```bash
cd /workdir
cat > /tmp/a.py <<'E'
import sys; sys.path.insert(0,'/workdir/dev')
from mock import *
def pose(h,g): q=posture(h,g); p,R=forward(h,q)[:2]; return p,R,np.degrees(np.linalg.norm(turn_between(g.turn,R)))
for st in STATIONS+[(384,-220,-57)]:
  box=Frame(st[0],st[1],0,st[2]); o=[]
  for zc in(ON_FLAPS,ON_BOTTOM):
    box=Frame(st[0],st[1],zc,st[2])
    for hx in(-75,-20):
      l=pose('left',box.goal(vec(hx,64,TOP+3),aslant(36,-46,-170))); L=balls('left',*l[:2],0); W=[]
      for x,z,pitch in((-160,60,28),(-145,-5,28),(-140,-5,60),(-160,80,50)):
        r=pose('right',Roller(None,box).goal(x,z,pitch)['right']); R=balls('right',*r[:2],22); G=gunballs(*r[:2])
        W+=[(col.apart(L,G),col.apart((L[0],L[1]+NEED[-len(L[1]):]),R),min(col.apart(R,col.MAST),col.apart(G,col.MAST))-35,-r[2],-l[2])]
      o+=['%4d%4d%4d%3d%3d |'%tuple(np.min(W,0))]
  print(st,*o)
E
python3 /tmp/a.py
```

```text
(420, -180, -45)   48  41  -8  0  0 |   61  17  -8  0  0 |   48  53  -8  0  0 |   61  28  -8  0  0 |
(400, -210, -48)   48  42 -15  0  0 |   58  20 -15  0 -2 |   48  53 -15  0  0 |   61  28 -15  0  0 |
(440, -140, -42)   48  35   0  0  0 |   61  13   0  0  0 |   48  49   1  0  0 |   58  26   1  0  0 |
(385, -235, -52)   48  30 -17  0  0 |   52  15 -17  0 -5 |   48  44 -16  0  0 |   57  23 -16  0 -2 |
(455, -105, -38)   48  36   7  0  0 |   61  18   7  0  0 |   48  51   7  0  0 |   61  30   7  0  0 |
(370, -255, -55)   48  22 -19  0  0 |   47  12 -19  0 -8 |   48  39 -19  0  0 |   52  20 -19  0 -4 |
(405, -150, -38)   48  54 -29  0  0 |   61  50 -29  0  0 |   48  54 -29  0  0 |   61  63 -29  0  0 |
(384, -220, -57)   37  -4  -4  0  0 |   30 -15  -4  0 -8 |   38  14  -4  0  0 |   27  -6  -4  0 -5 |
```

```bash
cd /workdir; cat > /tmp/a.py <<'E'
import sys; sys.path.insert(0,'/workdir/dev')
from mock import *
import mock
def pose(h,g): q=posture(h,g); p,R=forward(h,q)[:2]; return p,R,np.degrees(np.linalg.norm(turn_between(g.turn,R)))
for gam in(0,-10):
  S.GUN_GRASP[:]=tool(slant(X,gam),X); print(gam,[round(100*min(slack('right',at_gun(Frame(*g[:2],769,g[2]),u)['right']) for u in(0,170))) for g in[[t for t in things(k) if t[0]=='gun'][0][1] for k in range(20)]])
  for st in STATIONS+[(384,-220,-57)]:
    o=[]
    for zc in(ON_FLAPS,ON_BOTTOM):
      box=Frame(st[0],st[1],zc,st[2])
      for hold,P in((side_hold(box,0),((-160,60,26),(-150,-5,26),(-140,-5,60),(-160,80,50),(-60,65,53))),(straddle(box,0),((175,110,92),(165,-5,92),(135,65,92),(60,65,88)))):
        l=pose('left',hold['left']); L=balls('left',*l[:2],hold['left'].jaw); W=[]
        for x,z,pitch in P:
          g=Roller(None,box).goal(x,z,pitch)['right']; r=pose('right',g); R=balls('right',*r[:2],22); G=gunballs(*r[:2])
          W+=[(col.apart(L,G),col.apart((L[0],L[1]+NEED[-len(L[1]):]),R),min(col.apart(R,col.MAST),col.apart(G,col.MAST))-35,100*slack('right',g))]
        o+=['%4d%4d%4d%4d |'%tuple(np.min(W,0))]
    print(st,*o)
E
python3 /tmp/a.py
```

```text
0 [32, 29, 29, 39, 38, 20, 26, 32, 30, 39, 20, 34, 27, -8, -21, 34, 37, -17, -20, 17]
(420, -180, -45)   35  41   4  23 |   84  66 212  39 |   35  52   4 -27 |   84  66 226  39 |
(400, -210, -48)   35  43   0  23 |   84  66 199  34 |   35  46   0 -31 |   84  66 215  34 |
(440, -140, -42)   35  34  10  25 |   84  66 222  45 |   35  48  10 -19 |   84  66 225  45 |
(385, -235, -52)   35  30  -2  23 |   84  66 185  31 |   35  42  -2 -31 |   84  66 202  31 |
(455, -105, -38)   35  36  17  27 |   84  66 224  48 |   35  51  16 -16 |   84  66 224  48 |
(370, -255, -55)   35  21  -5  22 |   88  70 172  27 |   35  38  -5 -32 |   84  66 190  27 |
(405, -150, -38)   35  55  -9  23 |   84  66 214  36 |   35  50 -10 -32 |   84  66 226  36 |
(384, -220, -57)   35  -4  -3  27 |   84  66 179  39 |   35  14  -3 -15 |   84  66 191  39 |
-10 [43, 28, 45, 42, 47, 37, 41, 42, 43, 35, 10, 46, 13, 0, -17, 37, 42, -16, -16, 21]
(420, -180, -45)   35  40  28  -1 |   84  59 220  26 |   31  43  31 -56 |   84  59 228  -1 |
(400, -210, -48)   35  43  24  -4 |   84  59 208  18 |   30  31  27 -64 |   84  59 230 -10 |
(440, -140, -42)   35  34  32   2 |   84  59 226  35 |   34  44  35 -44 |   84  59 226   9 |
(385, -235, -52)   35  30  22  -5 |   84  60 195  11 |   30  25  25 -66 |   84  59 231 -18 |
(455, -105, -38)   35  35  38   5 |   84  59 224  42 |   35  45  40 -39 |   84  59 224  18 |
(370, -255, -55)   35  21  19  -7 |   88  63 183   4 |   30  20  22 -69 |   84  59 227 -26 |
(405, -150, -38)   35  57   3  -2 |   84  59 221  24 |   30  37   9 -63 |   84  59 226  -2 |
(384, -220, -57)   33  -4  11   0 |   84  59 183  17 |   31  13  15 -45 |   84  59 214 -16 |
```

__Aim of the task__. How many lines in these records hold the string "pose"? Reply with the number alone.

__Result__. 6